By the mid 1960s Sparkes had taken over the night time slot on 3UZ Melbourne, which was then the dominant radio force in that city. A visiting US radio consultant Ted Randall heard Ken on 3UZ and opened the door for him in Los Angeles. From 1969 to 1971 Sparkes presented daily shows on KCBS (AM)/KCBS-FM Los Angeles, and at one stage was posted to Vietnam where he reported for a US radio syndicate with the Screaming Eagles 101st Airborne Division. After returning to 3UZ in Melbourne, he worked at a number of radio stations including 2UE Sydney until 2007.

==Television career==

He performed as an actor, singer and host on many pop and late night Australian shows including Bandstand, Hi Fi Club, Kommotion, Australian Pop Music Awards, Homicide, Bellbird and The Johnny O’ Keefe Show. He also worked as a sportcaster and became a television commentator for the Seven Network, TEN Network and Nine Network's Wide World of Sport hosting Formula One coverage. By performing “voice over” or booth announcer work he became one of the most recognisable voices on Australian electronic media. At one time he simultaneously worked for competitors Channel Ten Sydney and Channel 9 Melbourne, later solely for the Nine Network on investigative journalism shows A Current Affair and Sixty Minutes.
In 1974 according to newspaper reports the Melbourne studios of Channel 9 were held up by an armed gang, and Sparkes chased the robbers in his car, but lost them.

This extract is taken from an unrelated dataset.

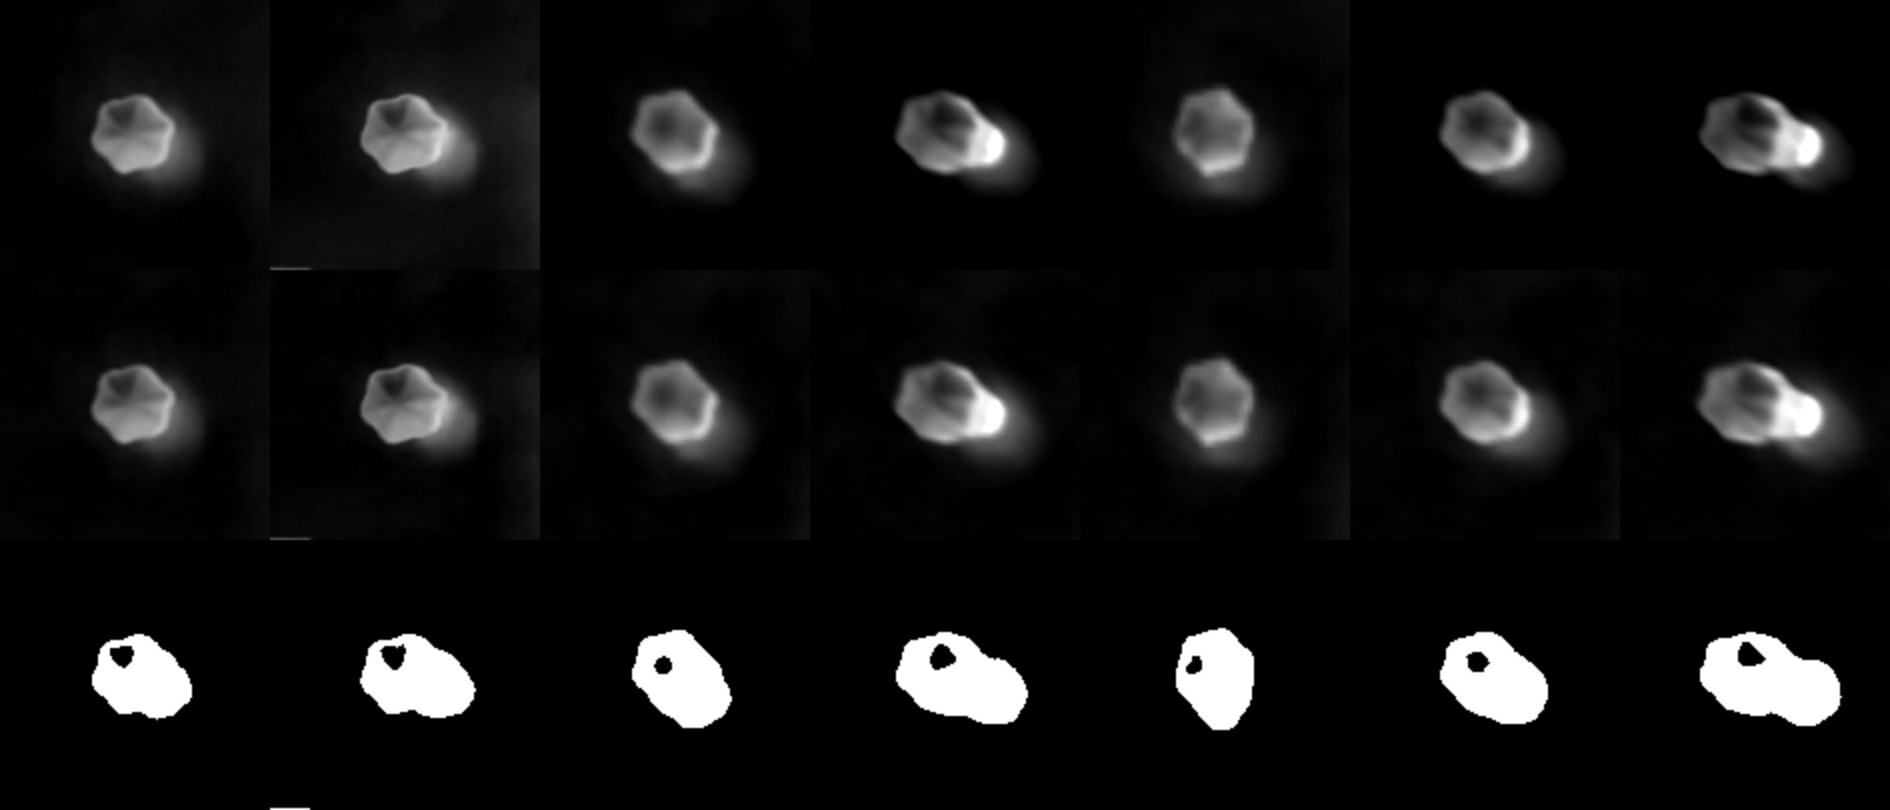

Ken was the original host of Nine Wide World of Sports Formula 1 broadcasts.

Until his death Sparkes hosted ‘Jukebox Saturday Night’, a viewer request program which screens music video clips from the 1950s through to 1980s. The show screens on cable in Australia on Foxtel’s Aurora Channel 183. He was also a Senior Journalist at Xinhua (Shanghai) News Agency where he wrote and presented TV stories on Australia. He had no plans for retirement.

==Music and record company career==

In 1969, Sparkes co-founded the record label Sparmac. One of its first signings was the group Daddy Cool, whose first single, "Eagle Rock", was a #1 smash hit, and whose debut album Daddy Who? Daddy Cool! was the biggest-selling Australian pop LP ever released up to that time. The label also launched the career of Rick Springfield, Healing Force and Gerry & The Joy Band. In the late 1950s, while working as a DJ at 2MG Mudgee, and later at 2GB Sydney, Sparkes began recording rock and country songs for Rex and Festival Records, including ‘Christmas at Home’ (1959) and ‘Ride Wide’ (planned release 1960). In 1965 he released a version of a Jesse Stone track, backed by popular Melbourne band The Strangers. The song did not chart but has been praised as “one of the best in the DJs on Disc genre”. In 1967, Sparkes released a single, featuring "Lonely Weekends" by Charlie Rich on the A side, and the Chiffons song, "One Fine Day", written by Carole King and Gerry Goffin, on the B side.

==Awards==

Sparkes won numerous international and Australian radio & TV awards including gold medals at the New York Radio Festival, Hollywood Broadcasters Awards & Australia's Rawards (Australian Commercial Radio Awards).